Türkischer Gewerkschaftsführer inhaftiert, weil er Kulturen, die Brot essen, als dumm bezeichnete
Am vergangenen Montag wurde der Vorsitzende der Gewerkschaft der Brotproduzenten der Türkei wegen provokanter Äußerungen über den Brotkonsum in seinem Land verhaftet. Er sprach über die steigenden Brotpreise und die dramatische Inflation, die im Oktober mit 85,5 % einen Höchststand seit 24 Jahren erreichte. Er sagte aber auch, dass „Brot das Grundnahrungsmittel für dumme Gesellschaften“ sei.

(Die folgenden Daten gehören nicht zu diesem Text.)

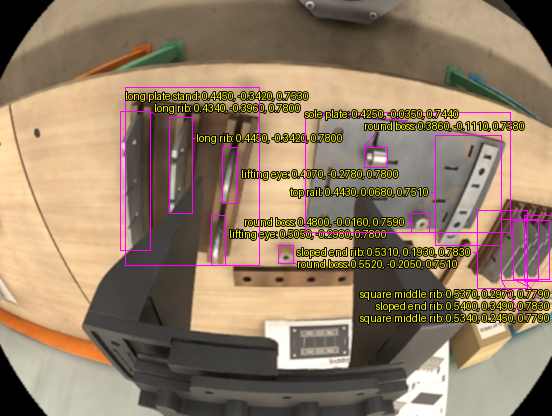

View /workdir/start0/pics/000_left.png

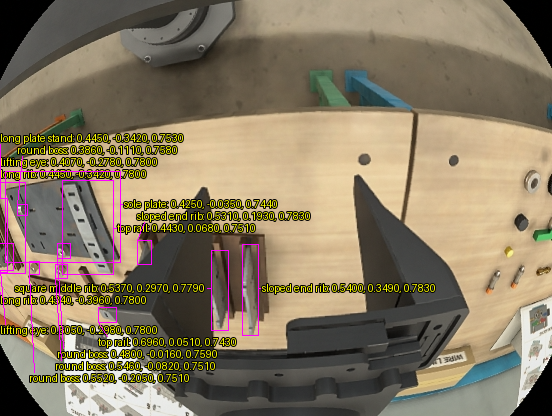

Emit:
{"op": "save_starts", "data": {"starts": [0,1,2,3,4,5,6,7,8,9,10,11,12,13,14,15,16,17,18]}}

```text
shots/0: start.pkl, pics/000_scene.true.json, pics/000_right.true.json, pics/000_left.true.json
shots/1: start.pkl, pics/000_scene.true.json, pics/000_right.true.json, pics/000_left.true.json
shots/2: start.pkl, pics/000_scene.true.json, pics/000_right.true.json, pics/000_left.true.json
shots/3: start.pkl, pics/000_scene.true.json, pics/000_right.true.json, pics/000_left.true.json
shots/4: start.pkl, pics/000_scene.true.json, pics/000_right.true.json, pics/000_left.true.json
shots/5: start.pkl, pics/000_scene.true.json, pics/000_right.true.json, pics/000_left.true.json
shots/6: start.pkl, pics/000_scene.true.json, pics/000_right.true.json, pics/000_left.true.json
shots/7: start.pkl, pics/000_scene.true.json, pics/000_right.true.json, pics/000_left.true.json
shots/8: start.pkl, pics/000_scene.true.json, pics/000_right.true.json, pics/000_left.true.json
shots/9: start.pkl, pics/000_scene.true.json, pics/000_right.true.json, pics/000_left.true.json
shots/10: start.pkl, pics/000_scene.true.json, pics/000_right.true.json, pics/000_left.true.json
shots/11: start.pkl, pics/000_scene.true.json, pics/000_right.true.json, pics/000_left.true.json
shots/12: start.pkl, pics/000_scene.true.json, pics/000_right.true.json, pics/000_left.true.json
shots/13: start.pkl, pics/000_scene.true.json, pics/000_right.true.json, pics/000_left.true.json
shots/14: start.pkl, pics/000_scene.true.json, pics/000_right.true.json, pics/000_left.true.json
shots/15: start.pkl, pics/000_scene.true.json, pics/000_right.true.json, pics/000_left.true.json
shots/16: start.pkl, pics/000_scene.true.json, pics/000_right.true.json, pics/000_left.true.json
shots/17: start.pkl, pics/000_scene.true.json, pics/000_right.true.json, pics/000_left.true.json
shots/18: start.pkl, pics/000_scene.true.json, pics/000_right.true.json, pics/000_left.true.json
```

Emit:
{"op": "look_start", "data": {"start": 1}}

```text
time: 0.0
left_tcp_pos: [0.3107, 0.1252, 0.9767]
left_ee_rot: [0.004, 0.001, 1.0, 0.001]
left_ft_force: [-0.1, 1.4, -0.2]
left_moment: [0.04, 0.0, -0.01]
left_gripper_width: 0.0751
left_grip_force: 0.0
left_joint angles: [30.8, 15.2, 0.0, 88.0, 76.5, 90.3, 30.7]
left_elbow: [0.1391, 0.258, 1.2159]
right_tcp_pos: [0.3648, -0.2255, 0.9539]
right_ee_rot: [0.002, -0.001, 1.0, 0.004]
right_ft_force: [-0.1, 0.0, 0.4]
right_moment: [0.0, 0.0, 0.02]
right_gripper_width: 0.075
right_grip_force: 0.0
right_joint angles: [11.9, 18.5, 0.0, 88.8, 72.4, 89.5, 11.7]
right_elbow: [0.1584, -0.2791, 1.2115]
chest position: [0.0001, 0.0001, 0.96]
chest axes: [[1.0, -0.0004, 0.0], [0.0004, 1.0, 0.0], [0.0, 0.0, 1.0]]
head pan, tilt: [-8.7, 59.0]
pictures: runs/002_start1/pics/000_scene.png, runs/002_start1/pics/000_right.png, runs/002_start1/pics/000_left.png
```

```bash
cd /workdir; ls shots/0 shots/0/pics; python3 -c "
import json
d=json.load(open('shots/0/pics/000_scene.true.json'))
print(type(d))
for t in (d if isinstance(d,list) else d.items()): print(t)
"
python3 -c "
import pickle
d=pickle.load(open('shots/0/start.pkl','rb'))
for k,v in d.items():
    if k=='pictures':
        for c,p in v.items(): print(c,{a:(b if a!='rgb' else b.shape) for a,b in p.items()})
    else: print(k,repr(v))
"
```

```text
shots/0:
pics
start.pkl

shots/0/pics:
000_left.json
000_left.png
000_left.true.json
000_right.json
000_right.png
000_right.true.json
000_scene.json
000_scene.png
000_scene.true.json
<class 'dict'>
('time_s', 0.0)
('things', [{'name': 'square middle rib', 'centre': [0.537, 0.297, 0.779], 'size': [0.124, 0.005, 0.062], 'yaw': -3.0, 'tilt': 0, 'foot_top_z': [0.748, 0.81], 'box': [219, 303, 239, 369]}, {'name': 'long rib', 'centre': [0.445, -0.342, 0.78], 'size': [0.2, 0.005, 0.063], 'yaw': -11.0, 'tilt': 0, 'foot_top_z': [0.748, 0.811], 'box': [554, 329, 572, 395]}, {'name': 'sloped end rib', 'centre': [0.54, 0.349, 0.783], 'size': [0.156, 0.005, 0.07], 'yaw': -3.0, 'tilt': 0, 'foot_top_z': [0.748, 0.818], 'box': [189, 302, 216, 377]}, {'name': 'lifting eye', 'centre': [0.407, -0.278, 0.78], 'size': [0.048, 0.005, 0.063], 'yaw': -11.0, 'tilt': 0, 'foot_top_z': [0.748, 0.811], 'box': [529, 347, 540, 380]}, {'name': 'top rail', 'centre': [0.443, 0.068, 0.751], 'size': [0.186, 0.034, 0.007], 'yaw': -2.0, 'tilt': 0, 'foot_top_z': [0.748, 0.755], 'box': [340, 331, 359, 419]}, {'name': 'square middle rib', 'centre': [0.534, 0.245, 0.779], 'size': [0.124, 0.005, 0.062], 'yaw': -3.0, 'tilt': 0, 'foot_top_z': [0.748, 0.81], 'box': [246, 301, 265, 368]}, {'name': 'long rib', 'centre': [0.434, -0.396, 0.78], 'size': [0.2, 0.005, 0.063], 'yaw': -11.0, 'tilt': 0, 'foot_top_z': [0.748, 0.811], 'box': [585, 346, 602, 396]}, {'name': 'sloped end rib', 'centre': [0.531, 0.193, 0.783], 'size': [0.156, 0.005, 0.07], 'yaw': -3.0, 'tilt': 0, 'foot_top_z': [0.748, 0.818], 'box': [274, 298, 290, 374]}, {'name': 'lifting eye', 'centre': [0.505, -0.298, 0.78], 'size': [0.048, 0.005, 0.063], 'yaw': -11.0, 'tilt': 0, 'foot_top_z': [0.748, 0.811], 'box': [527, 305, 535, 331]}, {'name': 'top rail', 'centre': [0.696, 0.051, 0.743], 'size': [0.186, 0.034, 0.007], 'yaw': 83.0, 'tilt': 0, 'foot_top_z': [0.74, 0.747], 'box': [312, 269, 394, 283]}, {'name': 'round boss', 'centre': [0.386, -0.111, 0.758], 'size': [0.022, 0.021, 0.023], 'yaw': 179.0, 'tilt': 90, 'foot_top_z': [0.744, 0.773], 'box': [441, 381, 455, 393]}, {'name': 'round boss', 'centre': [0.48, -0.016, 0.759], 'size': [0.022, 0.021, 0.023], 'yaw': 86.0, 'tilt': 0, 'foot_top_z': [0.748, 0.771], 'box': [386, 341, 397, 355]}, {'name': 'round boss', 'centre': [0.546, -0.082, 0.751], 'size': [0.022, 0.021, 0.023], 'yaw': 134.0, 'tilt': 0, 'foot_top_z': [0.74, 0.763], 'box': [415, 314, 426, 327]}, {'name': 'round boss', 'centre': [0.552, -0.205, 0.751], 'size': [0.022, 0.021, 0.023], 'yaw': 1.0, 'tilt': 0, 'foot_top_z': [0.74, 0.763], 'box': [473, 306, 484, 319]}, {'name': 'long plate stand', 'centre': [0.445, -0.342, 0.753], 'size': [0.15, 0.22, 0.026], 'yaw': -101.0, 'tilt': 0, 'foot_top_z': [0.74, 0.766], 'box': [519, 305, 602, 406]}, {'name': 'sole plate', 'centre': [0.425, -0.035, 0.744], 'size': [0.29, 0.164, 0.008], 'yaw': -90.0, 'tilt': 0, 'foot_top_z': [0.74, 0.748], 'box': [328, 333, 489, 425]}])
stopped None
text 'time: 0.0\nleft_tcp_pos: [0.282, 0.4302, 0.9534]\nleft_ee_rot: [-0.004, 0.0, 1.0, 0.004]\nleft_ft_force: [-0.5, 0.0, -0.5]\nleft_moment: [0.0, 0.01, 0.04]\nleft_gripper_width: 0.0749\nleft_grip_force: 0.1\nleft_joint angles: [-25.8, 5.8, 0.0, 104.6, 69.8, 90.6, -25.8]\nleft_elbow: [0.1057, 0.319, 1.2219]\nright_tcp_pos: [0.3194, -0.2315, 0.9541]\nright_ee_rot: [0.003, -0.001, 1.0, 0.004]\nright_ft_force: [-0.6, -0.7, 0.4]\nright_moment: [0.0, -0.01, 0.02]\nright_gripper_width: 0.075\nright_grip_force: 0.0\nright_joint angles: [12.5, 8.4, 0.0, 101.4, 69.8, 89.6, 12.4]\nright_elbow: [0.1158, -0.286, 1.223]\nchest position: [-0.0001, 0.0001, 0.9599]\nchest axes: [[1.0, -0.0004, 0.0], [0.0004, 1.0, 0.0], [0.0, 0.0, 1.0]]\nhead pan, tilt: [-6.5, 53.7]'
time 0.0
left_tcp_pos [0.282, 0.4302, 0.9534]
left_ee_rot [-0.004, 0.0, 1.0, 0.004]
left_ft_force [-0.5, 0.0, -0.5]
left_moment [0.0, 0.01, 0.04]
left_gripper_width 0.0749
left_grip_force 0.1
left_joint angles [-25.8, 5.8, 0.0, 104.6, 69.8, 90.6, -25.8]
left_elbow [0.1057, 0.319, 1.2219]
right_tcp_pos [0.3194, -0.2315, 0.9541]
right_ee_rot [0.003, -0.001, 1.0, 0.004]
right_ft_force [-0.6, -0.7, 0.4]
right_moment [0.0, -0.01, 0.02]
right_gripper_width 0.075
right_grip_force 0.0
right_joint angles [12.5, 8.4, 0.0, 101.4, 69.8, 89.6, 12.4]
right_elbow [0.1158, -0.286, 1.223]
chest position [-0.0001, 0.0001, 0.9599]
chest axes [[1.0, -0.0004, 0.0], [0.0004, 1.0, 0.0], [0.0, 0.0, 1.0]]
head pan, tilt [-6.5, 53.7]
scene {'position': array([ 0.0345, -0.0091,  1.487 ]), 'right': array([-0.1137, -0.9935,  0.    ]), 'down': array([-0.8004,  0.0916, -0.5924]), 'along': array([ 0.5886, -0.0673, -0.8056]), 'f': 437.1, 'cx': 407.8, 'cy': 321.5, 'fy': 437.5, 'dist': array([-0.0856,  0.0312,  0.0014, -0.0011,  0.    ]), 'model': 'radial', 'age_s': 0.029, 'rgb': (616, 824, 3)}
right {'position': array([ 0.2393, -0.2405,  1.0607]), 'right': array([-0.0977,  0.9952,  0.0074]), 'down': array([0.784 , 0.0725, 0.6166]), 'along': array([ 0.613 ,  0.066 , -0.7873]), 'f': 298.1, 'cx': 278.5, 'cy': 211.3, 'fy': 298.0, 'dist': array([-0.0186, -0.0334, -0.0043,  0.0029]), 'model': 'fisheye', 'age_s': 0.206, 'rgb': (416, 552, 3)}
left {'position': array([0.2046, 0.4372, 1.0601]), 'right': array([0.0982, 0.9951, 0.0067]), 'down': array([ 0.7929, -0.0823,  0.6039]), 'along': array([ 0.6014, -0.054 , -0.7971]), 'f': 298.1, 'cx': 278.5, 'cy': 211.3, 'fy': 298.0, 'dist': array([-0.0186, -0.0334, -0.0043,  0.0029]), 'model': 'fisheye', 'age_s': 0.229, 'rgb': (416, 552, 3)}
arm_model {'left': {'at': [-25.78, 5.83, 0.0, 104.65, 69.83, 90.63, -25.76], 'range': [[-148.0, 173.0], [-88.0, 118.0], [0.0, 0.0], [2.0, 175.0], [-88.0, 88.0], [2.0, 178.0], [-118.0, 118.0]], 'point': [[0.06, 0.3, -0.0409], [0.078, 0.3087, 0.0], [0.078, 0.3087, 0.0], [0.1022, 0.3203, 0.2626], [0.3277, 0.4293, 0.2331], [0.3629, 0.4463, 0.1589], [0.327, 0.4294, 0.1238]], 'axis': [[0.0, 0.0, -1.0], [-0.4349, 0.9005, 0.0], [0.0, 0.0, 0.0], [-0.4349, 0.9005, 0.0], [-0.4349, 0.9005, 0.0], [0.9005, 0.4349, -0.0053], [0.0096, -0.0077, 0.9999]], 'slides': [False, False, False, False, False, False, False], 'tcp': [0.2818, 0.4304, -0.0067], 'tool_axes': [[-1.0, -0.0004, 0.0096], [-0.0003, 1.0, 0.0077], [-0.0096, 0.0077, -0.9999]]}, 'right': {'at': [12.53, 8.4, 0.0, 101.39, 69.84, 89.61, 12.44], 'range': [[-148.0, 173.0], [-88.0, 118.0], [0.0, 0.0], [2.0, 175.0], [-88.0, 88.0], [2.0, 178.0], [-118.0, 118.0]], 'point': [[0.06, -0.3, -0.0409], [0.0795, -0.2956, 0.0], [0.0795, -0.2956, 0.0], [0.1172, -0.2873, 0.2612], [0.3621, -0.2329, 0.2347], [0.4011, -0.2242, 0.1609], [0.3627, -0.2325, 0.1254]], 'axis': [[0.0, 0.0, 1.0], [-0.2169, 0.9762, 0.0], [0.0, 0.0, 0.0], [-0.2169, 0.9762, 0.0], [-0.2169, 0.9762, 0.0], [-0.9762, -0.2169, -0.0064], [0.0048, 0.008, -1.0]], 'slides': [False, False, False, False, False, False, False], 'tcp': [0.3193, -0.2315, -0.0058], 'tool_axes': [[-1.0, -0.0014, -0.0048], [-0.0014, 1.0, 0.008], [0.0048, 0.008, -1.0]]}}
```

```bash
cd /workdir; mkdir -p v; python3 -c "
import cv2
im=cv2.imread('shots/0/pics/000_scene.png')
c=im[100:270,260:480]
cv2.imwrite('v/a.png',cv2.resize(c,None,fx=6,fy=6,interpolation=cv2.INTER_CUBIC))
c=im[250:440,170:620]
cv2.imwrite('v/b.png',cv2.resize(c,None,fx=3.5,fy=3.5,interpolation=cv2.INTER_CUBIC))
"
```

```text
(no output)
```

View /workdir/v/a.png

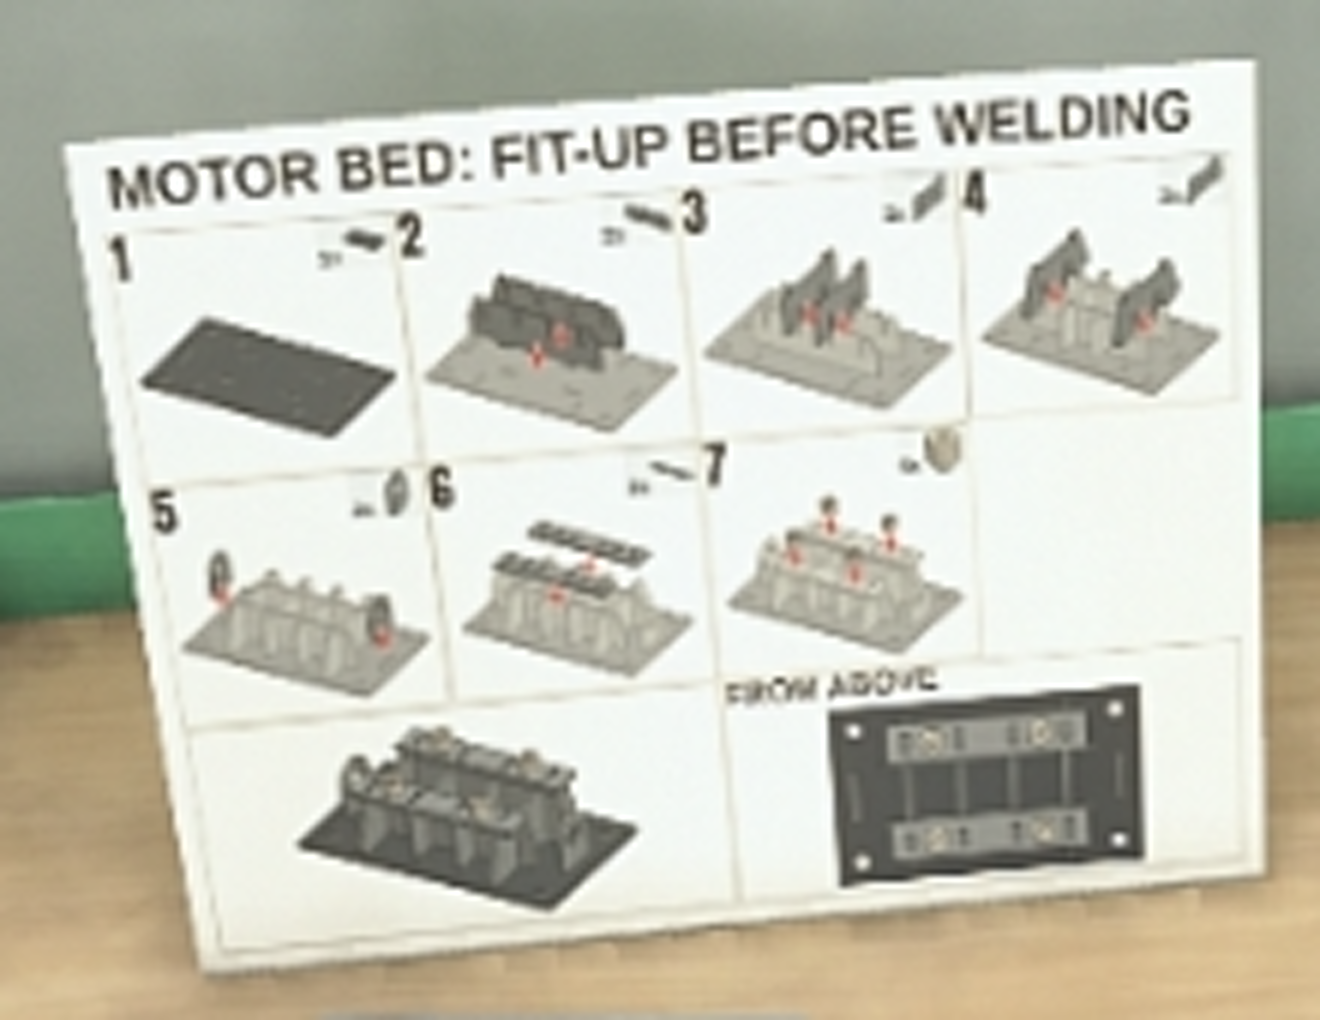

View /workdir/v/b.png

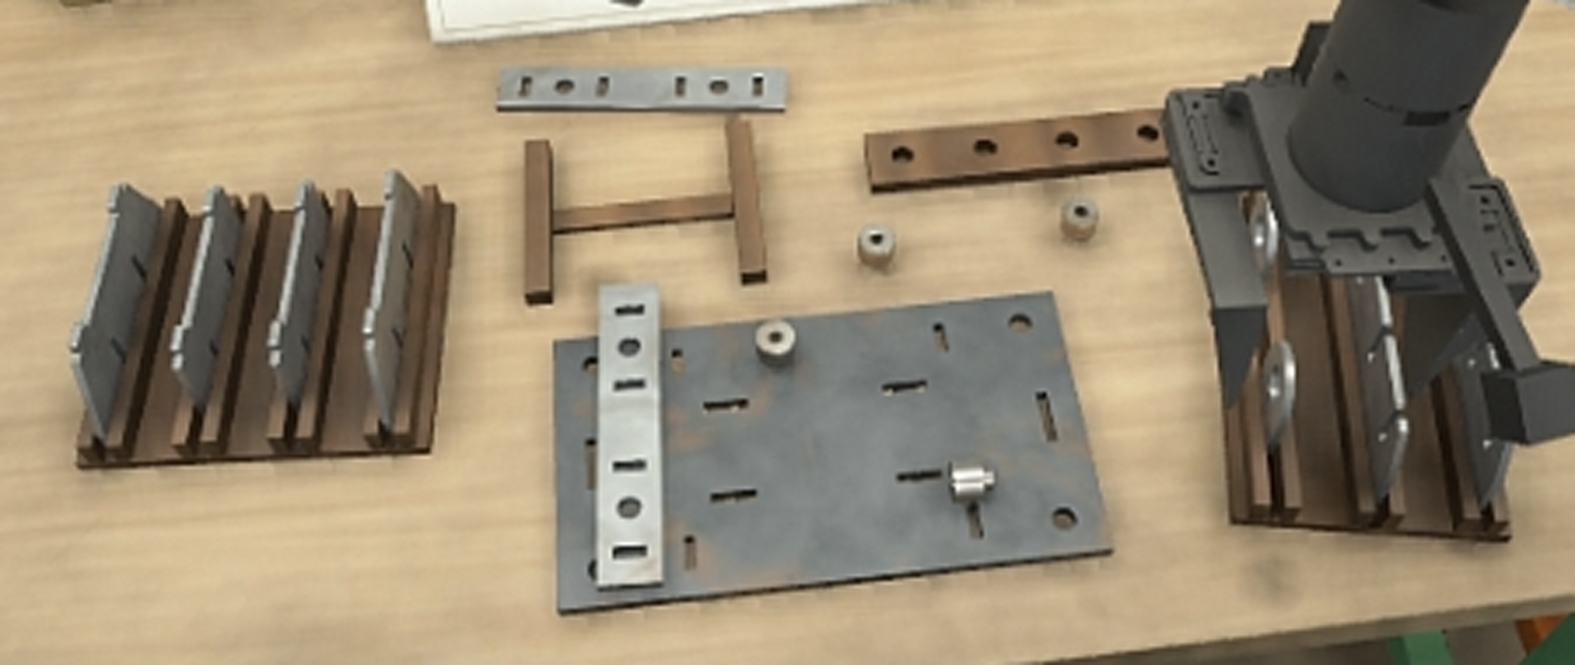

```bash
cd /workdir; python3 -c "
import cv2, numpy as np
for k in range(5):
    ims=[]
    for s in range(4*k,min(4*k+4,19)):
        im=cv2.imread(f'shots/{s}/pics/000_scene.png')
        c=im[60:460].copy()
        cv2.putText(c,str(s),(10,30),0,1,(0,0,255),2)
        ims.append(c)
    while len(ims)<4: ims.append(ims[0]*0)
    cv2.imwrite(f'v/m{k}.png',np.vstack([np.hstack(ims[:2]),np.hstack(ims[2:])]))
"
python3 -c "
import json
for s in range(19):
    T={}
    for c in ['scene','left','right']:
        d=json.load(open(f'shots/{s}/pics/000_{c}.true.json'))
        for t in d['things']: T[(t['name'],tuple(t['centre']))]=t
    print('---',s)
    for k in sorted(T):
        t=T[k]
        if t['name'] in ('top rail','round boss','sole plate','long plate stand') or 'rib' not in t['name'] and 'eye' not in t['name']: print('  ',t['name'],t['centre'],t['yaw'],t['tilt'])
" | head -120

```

Der Gewerkschaftsvorsitzende verglich den Brotkonsum von 210 Kilo pro Kopf in der Türkei mit einem Pro-Kopf-Konsum von 45 bis 50 Kilo in Schweden, Norwegen, Dänemark, England und Japan. Er sagte weiter, die Liebe der Türken zum Brot erkläre, warum sie seit 20 Jahren Recep Tayyip Erdoğan zum Präsidenten wählen.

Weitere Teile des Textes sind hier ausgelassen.